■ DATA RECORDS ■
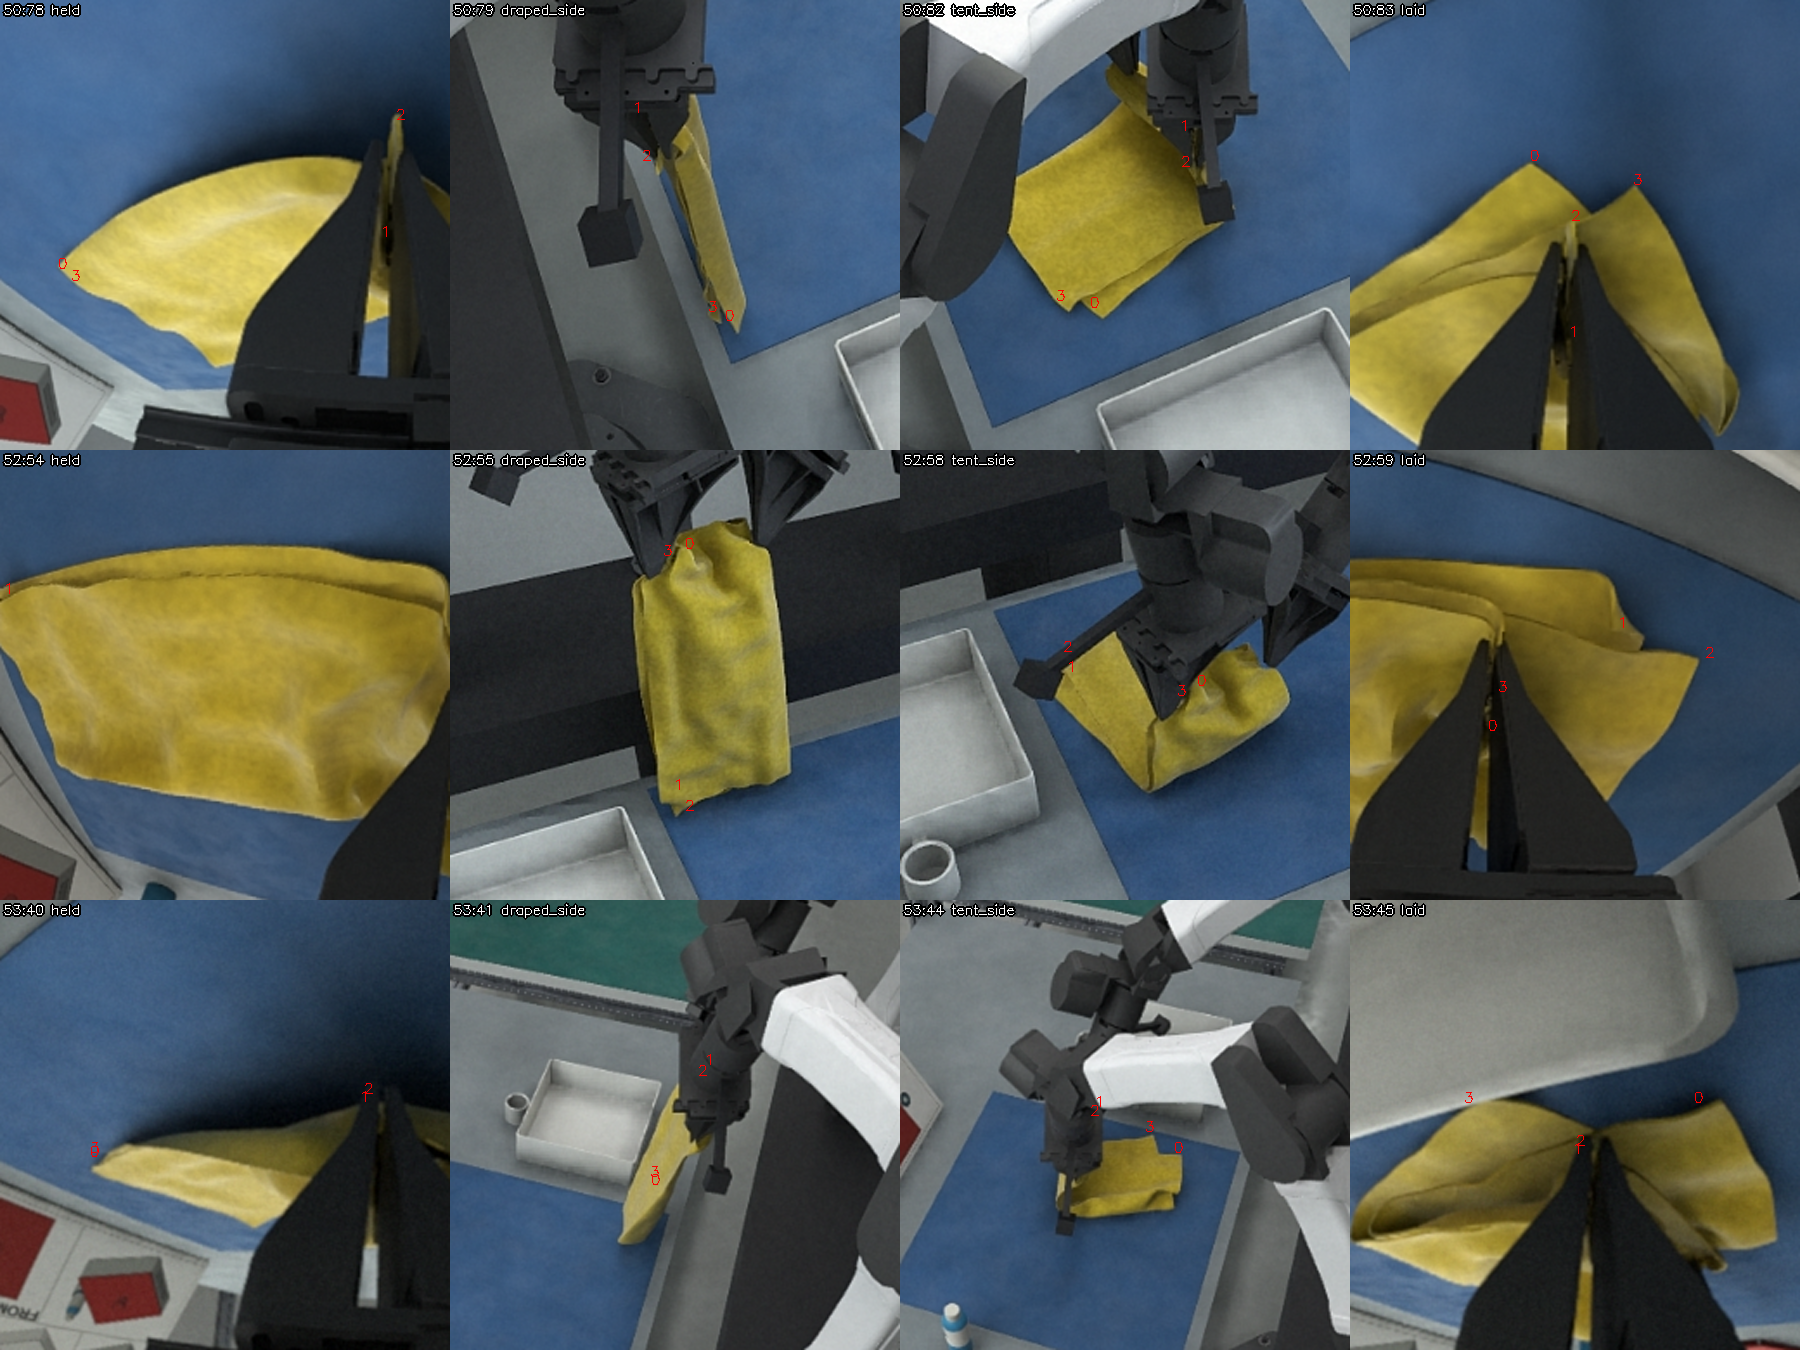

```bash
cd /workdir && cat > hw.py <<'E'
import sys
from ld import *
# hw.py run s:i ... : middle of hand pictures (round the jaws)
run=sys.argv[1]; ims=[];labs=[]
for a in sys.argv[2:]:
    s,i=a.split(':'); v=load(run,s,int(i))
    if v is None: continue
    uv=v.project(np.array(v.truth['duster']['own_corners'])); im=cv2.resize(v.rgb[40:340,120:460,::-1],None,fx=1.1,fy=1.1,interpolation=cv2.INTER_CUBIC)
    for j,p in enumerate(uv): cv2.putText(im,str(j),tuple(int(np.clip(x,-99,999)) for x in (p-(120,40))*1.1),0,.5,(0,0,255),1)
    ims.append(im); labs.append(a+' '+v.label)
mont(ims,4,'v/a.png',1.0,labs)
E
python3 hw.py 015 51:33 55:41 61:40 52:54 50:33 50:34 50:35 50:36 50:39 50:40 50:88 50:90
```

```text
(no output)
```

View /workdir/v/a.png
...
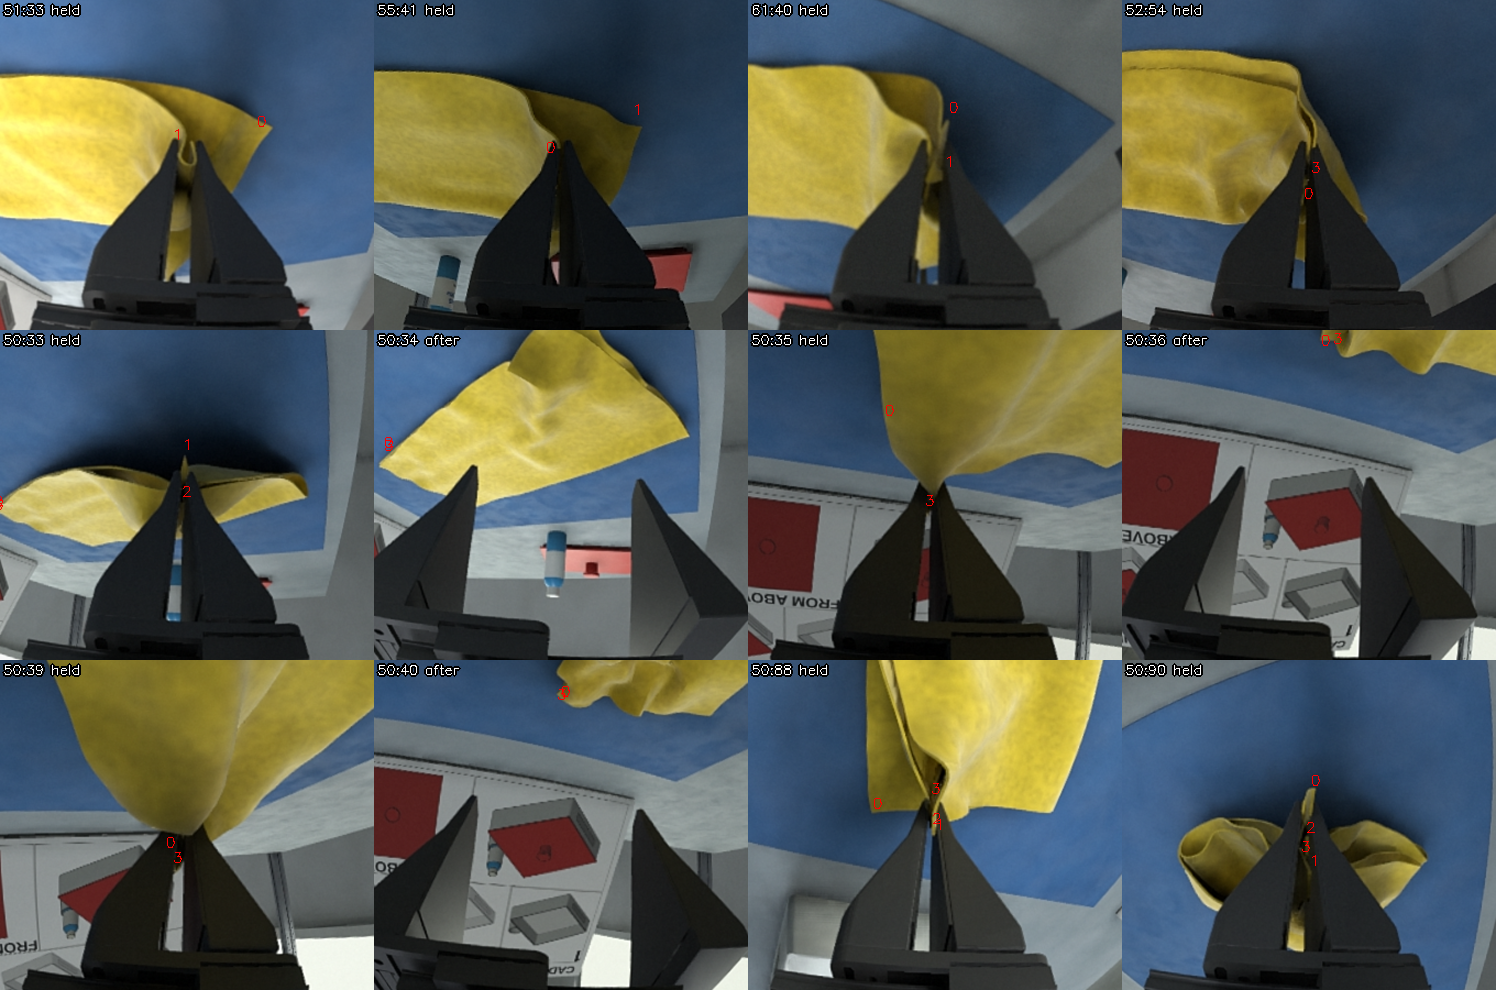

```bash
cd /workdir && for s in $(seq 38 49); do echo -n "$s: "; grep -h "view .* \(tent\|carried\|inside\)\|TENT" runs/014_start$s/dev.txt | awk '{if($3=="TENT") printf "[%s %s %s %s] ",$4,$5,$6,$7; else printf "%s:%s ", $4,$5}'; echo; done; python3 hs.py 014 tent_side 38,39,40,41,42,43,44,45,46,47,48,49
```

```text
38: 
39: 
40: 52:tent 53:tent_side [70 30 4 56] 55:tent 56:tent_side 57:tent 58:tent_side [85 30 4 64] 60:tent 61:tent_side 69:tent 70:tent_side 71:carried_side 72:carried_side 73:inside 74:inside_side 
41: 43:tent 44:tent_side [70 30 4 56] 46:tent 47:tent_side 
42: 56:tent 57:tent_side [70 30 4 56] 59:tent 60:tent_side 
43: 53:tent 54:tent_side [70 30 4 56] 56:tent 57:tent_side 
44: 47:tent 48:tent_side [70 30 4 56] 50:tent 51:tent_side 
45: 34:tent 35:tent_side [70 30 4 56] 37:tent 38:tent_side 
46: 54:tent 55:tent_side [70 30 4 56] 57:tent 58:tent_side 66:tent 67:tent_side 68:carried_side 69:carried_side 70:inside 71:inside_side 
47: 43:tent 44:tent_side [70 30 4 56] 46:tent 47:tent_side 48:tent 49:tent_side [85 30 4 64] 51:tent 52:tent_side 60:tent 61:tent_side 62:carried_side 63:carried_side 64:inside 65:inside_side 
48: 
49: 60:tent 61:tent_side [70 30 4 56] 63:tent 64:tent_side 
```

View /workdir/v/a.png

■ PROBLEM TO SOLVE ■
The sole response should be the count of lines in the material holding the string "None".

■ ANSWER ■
2